Il ruolo della letteratura nordica nei libri per l’infanzia
La nostra libreria ha un cuore nordico e il sapore della montagna, profuma di legno e si respira un’atmosfera di bosco incantato. Ma il nostro amore per il grande nord non si limita alle montagne, alle malghe, alla neve, alle girandole alla cannella, ai Brezeln e alle casette colorate.
È meglio se i bambini piccoli vivono una vita ordinata. Soprattutto se possono ordinarla loro stessi.
Pippi Calzelunghe, A. Lindgren
La letteratura nordica ha avuto da sempre un ruolo d’avanguardia nella letteratura per l’infanzia, combattendo stereotipi, promuovendo un modello educativo e genitoriale in cui le relazioni tra adulti e bambini sono basate sull’empatia e sul rispetto, valorizzando le diversità e le unicità di ciascuno e infrangendo tabù, ma senza mai perdere di vista il rispetto per i bambini.
Sai che il nome “Lotta” l’abbiamo scelto proprio per il coraggio e l’intraprendenza della piccola Lotta Combinaguai? Un personaggio femminile, come Pippi Calzelunghe, nato dalla creatività di Astrid Lindgren e, come lei forte e intraprendente, ma che, rispetto a quest’ultima, non è sola. Lotta è circondata da adulti che hanno fiducia nelle sue capacità e la lasciano libera di imparare a fare da sola e di esprimere le proprie capacità.

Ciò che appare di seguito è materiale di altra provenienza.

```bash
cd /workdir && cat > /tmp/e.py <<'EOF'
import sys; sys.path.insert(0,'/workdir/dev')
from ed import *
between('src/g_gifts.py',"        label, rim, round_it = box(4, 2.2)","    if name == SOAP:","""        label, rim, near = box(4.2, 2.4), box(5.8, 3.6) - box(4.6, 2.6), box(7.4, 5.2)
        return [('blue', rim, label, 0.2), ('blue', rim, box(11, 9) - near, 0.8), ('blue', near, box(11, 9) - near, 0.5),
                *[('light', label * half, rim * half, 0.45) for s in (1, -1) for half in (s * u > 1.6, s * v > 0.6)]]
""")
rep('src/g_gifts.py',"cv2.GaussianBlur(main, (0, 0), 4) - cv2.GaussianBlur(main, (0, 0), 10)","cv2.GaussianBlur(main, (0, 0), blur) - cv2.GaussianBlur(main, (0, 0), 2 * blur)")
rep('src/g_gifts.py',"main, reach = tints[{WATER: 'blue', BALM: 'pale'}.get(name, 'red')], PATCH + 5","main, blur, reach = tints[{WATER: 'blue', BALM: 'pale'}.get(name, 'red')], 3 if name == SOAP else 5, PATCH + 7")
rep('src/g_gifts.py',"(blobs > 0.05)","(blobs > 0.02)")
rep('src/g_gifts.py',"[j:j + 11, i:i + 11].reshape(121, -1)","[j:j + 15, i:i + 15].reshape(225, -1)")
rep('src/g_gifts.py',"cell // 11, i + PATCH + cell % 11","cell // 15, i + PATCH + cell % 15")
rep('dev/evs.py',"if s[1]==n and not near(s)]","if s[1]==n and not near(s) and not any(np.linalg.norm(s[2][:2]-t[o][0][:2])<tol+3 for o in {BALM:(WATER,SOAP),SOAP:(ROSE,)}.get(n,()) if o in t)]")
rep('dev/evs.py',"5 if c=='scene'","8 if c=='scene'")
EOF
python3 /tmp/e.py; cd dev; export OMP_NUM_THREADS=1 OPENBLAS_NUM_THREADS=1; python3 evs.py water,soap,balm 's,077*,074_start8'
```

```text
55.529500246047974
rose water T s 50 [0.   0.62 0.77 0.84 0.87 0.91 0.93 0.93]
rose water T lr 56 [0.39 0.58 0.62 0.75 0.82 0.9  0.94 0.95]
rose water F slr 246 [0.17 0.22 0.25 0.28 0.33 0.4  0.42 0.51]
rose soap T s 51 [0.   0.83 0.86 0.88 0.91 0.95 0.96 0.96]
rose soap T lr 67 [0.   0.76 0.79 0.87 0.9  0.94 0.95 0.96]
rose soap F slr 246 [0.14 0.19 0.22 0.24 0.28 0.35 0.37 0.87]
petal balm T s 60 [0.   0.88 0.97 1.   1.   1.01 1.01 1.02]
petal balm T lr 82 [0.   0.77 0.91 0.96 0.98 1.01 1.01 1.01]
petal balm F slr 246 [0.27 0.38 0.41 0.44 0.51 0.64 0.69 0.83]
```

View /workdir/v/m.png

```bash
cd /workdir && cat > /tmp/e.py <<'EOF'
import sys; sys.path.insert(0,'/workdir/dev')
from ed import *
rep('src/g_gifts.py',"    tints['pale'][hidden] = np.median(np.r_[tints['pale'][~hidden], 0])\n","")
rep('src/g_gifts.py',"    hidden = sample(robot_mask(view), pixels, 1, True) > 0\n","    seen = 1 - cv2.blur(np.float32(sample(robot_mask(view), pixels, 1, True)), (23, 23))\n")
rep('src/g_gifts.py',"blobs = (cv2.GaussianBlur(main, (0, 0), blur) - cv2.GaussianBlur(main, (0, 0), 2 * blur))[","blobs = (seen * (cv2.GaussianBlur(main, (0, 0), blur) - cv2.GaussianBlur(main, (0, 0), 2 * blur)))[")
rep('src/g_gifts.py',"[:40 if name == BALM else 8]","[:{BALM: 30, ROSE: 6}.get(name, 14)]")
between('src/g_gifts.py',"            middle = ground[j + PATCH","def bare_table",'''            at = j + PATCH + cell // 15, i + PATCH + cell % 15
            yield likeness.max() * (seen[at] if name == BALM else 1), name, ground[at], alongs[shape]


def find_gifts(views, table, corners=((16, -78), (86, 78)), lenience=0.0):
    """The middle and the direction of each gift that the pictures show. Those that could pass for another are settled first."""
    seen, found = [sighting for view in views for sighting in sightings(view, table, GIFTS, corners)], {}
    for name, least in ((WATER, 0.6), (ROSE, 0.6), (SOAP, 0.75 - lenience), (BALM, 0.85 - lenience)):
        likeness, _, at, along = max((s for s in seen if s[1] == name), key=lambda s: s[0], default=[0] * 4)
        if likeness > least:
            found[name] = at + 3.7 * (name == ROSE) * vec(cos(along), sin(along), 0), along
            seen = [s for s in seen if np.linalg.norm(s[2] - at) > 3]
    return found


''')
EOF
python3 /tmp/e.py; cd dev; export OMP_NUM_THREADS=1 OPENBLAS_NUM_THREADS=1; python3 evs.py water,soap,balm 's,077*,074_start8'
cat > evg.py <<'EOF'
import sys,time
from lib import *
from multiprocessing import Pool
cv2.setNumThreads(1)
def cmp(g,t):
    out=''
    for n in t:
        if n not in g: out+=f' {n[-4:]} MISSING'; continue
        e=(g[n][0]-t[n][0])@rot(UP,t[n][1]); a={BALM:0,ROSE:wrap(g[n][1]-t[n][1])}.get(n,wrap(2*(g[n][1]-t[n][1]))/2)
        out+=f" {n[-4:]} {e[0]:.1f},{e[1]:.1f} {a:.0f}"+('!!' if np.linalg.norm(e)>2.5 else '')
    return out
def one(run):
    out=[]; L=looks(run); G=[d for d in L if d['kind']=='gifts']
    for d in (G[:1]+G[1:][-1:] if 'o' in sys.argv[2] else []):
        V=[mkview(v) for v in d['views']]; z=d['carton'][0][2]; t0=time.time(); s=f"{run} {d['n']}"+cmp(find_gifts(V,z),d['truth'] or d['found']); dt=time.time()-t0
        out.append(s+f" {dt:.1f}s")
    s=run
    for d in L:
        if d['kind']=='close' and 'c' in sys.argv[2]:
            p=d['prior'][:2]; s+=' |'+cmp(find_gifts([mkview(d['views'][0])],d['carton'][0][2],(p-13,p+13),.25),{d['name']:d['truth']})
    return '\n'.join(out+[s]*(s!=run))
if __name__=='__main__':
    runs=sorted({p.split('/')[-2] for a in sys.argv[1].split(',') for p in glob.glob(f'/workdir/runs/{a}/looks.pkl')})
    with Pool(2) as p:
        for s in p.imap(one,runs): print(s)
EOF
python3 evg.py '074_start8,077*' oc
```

Noi vogliamo essere quegli adulti che attraverso le letture, i laboratori e gli incontri in libreria incitano i bambini e le bambine a compiere scelte, fare esperienze, coltivare sogni e ambizioni. Per questo abbiamo bisogno di buoni libri e case editrici coraggiose.
Come si “scova” un buon libro
Grazie a Iperborea, che dal 1987 fa conoscere in Italia la letteratura nord-europea, abbiamo avuto la possibilità di conoscere ed intervistare Laura Cangemi, traduttrice e punto di riferimento per la traduzione dei libri per bambini e ragazzi dalle lingue scandinave, ma anche costantemente impegnata nell’attività di scouting. Le abbiamo rivolto alcune domande e con grande disponibilità e cordialità ci ha risposto.
Come si scova un buon libro? Quali caratteristiche deve avere per proporlo a una casa editrice per essere tradotto e pubblicato?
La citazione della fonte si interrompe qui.